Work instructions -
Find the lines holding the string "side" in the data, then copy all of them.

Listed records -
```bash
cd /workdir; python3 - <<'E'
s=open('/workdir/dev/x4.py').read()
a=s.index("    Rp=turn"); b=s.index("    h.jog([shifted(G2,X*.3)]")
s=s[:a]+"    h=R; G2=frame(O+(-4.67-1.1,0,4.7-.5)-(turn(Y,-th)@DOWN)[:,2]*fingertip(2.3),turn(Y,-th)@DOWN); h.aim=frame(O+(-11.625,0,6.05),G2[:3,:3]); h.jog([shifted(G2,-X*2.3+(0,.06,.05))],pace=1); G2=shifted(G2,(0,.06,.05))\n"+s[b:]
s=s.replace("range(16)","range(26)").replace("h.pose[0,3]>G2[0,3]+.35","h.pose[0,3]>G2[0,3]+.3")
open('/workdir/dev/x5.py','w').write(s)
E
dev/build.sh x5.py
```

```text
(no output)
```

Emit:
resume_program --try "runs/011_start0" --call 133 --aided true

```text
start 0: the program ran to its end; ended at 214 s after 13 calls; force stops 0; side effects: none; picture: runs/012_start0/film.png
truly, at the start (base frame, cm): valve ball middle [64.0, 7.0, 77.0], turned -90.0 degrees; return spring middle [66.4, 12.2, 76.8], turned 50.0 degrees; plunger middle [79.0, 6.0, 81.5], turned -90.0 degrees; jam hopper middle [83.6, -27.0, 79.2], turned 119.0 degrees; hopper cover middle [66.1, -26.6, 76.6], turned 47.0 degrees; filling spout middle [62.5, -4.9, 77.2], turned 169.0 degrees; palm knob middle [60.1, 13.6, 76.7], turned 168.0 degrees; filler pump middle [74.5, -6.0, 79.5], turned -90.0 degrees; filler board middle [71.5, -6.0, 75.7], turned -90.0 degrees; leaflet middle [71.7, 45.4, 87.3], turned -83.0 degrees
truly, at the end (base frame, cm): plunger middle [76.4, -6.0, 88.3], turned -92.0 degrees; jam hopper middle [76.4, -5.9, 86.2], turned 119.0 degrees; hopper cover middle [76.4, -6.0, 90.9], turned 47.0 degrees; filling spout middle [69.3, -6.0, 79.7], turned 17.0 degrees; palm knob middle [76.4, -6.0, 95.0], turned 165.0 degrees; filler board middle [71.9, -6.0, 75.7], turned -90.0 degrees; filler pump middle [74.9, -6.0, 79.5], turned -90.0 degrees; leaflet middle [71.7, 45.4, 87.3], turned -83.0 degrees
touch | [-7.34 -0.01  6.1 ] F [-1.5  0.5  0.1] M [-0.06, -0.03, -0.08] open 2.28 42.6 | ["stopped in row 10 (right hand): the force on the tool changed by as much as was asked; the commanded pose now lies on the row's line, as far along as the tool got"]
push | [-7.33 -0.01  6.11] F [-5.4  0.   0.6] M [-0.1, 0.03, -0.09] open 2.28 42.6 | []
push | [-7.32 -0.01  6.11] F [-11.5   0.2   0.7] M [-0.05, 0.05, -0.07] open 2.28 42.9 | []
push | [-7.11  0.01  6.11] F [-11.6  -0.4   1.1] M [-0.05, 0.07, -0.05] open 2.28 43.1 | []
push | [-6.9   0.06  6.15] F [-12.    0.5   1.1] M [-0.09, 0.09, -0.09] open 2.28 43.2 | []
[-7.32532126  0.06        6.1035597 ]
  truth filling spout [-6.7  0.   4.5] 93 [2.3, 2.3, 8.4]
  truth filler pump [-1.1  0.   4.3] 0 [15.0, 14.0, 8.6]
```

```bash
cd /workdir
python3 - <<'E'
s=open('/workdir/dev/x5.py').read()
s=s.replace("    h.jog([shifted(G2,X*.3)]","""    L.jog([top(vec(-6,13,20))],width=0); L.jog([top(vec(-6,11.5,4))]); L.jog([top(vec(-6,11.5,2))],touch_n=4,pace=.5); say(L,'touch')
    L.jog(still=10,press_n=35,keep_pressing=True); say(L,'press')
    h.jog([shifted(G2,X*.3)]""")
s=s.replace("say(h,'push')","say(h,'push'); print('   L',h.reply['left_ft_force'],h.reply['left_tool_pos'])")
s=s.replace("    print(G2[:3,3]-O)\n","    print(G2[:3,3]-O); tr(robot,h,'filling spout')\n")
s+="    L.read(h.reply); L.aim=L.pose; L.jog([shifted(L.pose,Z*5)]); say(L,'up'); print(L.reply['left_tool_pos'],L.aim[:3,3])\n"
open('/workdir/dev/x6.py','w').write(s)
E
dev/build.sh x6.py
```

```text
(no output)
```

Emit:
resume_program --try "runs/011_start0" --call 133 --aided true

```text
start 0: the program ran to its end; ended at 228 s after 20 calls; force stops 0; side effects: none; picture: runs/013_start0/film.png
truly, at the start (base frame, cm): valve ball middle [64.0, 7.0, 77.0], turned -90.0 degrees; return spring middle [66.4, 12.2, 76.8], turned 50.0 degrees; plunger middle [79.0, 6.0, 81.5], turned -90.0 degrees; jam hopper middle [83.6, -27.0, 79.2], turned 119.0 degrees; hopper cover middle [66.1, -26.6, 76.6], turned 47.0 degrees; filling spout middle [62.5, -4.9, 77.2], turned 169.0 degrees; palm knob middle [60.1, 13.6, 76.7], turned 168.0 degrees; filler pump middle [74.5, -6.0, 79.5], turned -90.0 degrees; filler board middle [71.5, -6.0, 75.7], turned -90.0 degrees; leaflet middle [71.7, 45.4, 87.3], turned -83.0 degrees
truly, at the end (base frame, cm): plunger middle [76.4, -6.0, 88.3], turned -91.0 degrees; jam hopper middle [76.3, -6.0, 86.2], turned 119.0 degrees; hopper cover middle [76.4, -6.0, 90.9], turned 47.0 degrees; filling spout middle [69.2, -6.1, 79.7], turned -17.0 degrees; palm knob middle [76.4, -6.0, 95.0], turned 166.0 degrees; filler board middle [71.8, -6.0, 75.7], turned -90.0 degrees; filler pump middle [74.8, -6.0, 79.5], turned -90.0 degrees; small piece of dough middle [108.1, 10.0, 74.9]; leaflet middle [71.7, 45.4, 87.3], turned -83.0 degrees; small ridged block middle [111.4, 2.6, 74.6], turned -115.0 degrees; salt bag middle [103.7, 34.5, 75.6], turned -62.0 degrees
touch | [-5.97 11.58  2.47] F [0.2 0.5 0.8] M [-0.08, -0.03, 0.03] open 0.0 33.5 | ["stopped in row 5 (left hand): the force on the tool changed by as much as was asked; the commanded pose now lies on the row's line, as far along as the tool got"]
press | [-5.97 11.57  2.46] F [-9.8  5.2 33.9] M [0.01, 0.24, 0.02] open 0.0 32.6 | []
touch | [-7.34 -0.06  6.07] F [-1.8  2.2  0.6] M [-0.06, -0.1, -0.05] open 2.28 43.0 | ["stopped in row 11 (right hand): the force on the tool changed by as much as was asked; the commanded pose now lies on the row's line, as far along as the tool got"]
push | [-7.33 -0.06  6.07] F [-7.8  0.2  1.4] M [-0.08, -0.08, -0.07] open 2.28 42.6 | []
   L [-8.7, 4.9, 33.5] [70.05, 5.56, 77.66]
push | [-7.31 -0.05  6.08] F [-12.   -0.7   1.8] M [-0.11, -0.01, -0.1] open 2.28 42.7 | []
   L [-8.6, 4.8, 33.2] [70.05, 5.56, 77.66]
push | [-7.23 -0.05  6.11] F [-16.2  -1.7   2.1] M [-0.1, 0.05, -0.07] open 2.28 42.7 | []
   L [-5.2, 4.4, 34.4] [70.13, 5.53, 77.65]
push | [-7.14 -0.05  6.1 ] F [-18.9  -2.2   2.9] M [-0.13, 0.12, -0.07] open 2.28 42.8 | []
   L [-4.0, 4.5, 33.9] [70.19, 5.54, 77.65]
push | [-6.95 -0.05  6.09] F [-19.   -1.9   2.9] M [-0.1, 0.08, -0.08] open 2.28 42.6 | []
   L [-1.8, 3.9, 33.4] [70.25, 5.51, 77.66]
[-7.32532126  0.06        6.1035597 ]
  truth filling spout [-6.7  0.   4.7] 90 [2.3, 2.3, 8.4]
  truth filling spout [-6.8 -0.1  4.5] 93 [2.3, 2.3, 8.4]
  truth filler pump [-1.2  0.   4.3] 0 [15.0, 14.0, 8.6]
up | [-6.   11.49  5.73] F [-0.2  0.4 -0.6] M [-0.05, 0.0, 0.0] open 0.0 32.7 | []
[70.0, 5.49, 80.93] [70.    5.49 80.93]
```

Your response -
start 0: the program ran to its end; ended at 214 s after 13 calls; force stops 0; side effects: none; picture: runs/012_start0/film.png
start 0: the program ran to its end; ended at 228 s after 20 calls; force stops 0; side effects: none; picture: runs/013_start0/film.png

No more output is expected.